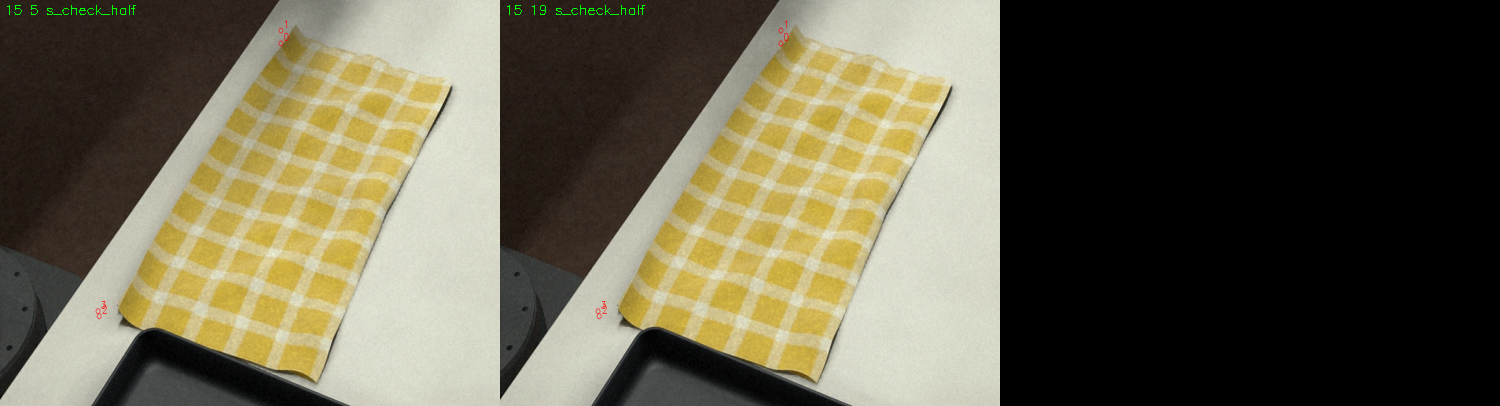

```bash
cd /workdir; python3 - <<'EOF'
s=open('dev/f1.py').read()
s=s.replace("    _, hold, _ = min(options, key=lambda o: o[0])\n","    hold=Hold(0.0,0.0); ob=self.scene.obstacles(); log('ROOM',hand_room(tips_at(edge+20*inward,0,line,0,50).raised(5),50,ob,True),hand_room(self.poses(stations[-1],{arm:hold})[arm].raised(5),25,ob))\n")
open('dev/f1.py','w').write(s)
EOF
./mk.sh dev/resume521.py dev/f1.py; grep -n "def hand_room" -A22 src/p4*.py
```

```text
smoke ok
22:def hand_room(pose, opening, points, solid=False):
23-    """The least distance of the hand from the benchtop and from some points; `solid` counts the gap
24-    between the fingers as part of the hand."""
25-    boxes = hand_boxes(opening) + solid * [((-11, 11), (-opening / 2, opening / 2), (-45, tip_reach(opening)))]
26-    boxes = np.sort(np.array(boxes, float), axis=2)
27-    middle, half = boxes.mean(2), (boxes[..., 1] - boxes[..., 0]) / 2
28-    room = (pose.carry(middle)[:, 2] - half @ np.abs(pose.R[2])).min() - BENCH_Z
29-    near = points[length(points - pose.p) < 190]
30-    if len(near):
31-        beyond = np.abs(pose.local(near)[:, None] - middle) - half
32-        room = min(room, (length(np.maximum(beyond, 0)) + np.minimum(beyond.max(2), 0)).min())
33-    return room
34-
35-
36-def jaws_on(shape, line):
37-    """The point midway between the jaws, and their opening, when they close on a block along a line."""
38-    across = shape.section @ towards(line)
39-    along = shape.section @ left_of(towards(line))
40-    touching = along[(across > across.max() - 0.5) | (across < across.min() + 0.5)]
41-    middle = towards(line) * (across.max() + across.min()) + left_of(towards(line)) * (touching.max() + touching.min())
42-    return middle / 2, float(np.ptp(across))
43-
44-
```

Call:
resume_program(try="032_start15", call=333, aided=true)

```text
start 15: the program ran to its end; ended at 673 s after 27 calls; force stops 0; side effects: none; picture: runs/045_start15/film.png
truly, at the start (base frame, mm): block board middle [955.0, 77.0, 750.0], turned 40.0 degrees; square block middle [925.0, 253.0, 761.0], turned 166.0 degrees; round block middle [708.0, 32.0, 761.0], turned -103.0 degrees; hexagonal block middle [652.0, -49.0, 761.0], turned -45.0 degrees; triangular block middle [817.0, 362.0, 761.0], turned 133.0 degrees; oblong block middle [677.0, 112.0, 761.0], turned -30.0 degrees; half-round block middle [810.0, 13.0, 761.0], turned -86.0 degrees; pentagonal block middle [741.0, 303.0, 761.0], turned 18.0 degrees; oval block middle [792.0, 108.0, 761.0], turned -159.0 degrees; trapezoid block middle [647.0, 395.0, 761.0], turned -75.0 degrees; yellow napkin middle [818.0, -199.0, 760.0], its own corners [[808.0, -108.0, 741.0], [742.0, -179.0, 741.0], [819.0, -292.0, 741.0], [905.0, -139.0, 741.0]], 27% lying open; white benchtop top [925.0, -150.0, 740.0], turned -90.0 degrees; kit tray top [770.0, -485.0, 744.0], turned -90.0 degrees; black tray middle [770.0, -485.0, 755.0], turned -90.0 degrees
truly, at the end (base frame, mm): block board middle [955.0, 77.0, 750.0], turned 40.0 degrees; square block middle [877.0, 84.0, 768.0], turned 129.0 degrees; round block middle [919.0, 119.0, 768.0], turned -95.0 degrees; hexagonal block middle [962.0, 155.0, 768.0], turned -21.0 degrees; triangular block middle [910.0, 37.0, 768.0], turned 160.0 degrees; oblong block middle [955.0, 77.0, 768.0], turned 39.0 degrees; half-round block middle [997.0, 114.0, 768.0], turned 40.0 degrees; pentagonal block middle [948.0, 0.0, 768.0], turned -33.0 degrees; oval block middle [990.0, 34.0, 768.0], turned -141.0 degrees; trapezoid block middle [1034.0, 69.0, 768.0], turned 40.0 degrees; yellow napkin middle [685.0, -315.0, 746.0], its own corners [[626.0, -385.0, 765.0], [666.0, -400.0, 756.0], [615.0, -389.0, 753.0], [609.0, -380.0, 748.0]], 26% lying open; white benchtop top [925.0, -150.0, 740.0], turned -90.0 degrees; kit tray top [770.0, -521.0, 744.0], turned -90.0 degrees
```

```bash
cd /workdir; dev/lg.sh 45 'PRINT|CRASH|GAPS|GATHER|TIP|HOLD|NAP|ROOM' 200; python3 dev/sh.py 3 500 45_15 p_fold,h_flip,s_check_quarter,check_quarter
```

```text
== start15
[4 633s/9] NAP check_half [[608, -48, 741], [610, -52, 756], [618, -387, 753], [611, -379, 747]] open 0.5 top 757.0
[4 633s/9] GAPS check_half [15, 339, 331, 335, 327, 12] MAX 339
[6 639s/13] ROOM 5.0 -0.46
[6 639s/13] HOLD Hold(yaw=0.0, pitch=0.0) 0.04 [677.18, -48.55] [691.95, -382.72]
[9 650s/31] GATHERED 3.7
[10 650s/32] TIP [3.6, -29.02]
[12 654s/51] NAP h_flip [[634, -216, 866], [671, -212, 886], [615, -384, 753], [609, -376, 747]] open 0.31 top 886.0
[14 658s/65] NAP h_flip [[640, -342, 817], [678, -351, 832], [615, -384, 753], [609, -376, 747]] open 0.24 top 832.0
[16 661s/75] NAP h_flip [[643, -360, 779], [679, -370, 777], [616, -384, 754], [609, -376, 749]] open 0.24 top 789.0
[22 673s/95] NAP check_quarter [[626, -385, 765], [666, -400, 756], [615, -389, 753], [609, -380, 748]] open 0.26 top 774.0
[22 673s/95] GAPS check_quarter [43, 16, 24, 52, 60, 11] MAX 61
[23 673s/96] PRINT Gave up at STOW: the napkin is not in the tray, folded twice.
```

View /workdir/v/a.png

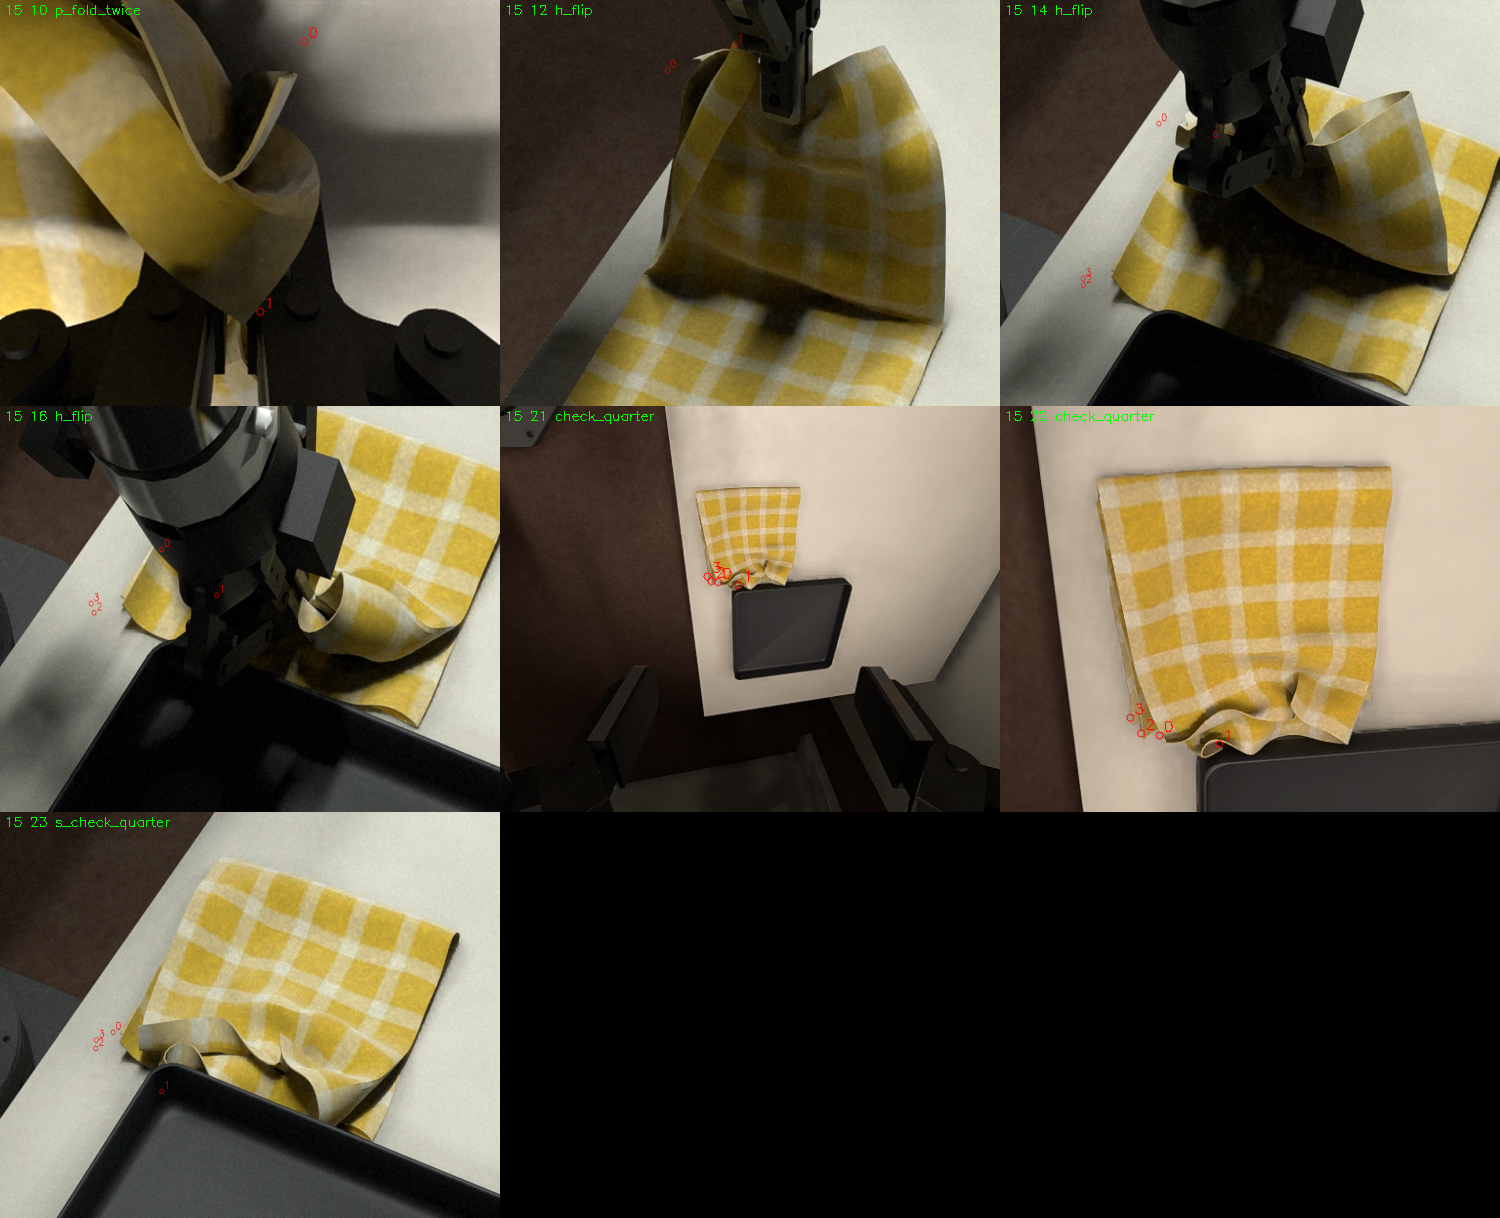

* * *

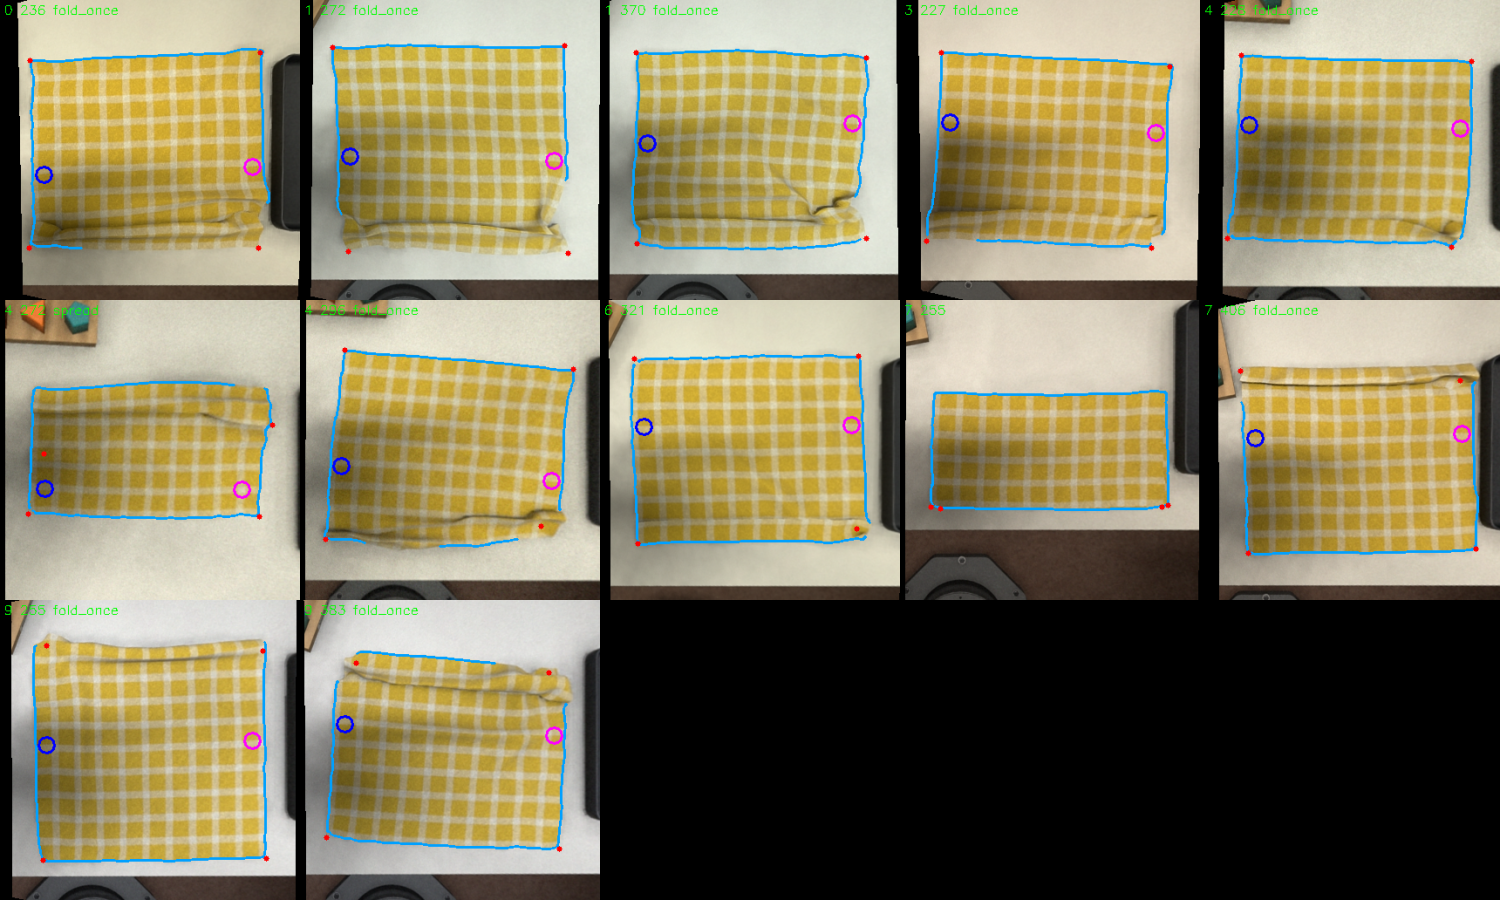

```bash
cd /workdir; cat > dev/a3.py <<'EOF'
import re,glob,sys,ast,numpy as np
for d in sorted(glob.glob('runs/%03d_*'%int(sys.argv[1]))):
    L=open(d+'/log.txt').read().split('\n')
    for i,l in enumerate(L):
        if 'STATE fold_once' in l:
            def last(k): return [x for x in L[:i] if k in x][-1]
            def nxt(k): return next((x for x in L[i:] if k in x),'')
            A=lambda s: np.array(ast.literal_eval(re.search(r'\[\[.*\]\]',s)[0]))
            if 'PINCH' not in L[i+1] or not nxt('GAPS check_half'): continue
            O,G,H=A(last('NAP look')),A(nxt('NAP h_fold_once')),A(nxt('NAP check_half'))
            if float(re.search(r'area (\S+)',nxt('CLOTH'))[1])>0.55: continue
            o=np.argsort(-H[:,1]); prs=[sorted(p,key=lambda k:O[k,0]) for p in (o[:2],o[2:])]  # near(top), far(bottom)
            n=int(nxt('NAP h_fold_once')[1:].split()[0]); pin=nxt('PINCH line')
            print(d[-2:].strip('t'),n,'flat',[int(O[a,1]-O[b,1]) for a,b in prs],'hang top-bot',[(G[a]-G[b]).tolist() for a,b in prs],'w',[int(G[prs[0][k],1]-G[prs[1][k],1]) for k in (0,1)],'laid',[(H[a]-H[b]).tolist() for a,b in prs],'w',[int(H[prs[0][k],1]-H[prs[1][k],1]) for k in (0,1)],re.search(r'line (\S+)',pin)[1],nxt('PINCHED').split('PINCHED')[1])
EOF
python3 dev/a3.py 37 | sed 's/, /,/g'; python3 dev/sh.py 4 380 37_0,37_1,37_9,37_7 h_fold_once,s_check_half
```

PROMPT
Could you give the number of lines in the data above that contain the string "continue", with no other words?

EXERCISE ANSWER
2